Best fit: long-term L2 narrative believers, multi-chain app builders, public-goods-minded developers and investors. OP holders also have a clearer governance scene than ARB holders — every RetroPGF round is in effect treating the token as a claim on future Superchain value.

Practical user scenarios

Translating the comparison into concrete advice:

  • Want mainstream DeFi protocols, leverage and derivatives? Pick Arbitrum — deepest, most complete.
  • First time on-chain, want to grab some memecoins? Pick Base — one click from Coinbase, cents per action.
  • Long-term bet on the OP Stack and Superchain interoperability? Pick Optimism — hold OP and participate in governance.
  • Hunting airdrops? Cover all three. Base hasn’t issued a token yet; Arbitrum and Optimism still drop top-ups; LayerZero and other bridges’ usage records often feed into the distribution model.

Many veterans simply keep funds on all three and rotate by scenario: main positions on Arbitrum, daily action and small-cap experiments on Base, governance and Superchain apps on Optimism.

L2 scenarios and capital allocation across chains

Bridges and round-trips

To move assets in from L1 or another L2 all three have official bridges:

  • Arbitrum Bridge: L1→L2 takes minutes, L2→L1 follows the standard 7-day challenge; third-party bridges (Across, Stargate) compress to minutes.
  • Optimism Bridge: same rhythm; with multi-proof Fault Proofs live since 2024, withdrawal UX is steadily improving.
  • Base Bridge: same underlying logic as Optimism, but the easier path is the Coinbase in-app “on-chain transfer” — debit your account balance straight to a Base address.

The full cross-chain playbook deserves its own piece, but remember: any fast L2-to-L2 bridge is liquidity provider-financed, not protocol-level final — fees can swing wildly during volatility. That is also why veterans prefer keeping a permanent slice of capital on each chain rather than bridging back and forth.

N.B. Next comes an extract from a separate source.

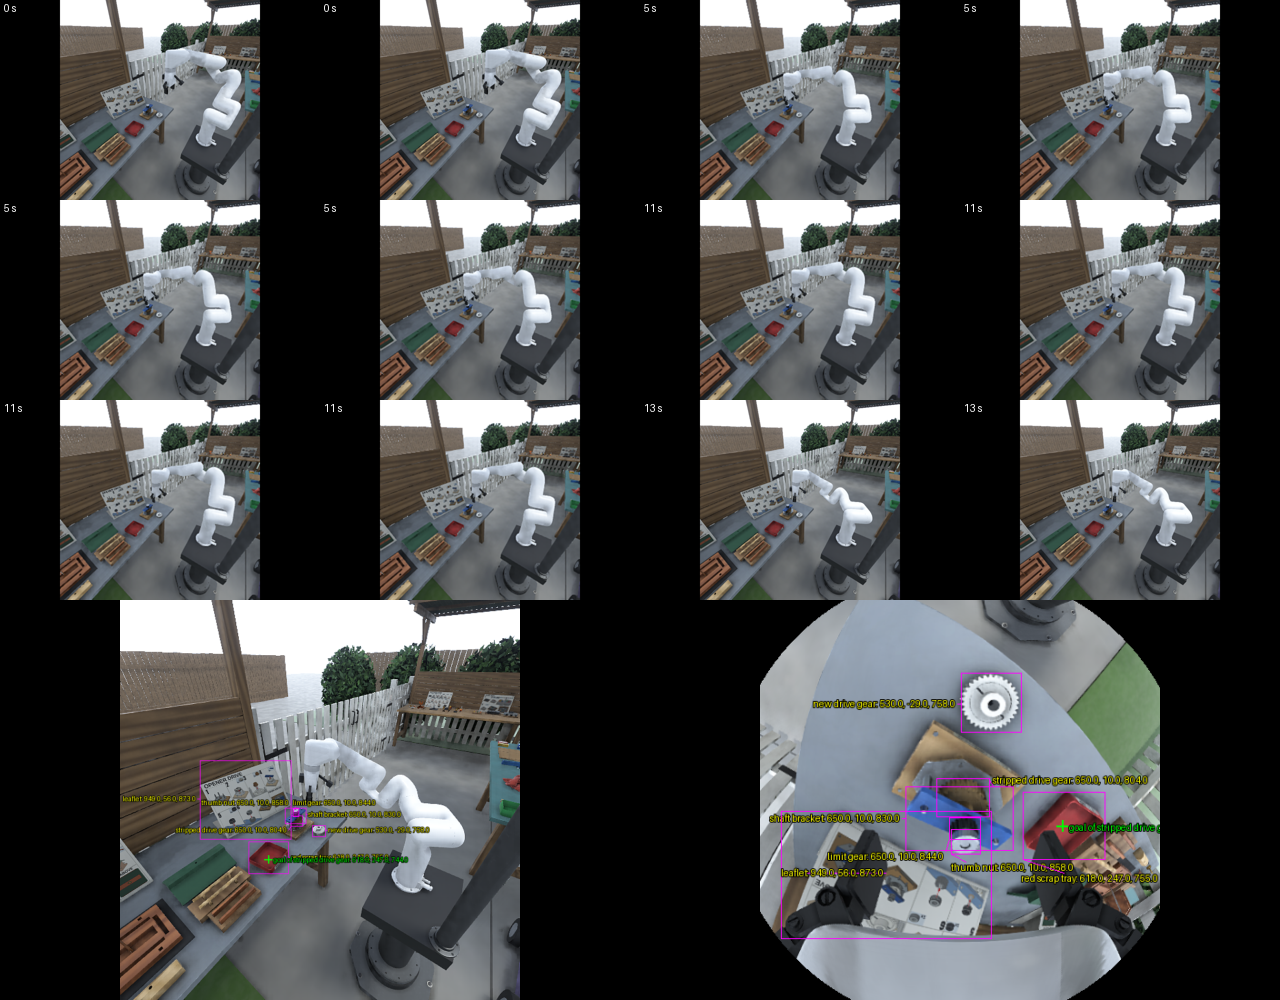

Short-term competition benefits users; long-term it forces infra providers toward cheaper and more trust-minimized bridges.

DeFi → Arbitrum, retail → Base, ecosystem → Optimism

Mapped back to narrative:

  • Arbitrum is the financial L2 — owning the headline thanks to DeFi depth and derivatives volume.
  • Base is the consumer L2 — leveraging Coinbase flow as a new-user gateway and SocialFi sandbox.
  • Optimism is the protocol L2 — using OP Stack to position itself as the operating system of L2.

The three are all Optimistic Rollups; the tech gap is small. What actually decides your choice is capital size, scenario, and time horizon. Treat them as a portfolio rather than a one-pick question and you’ll usually be fine.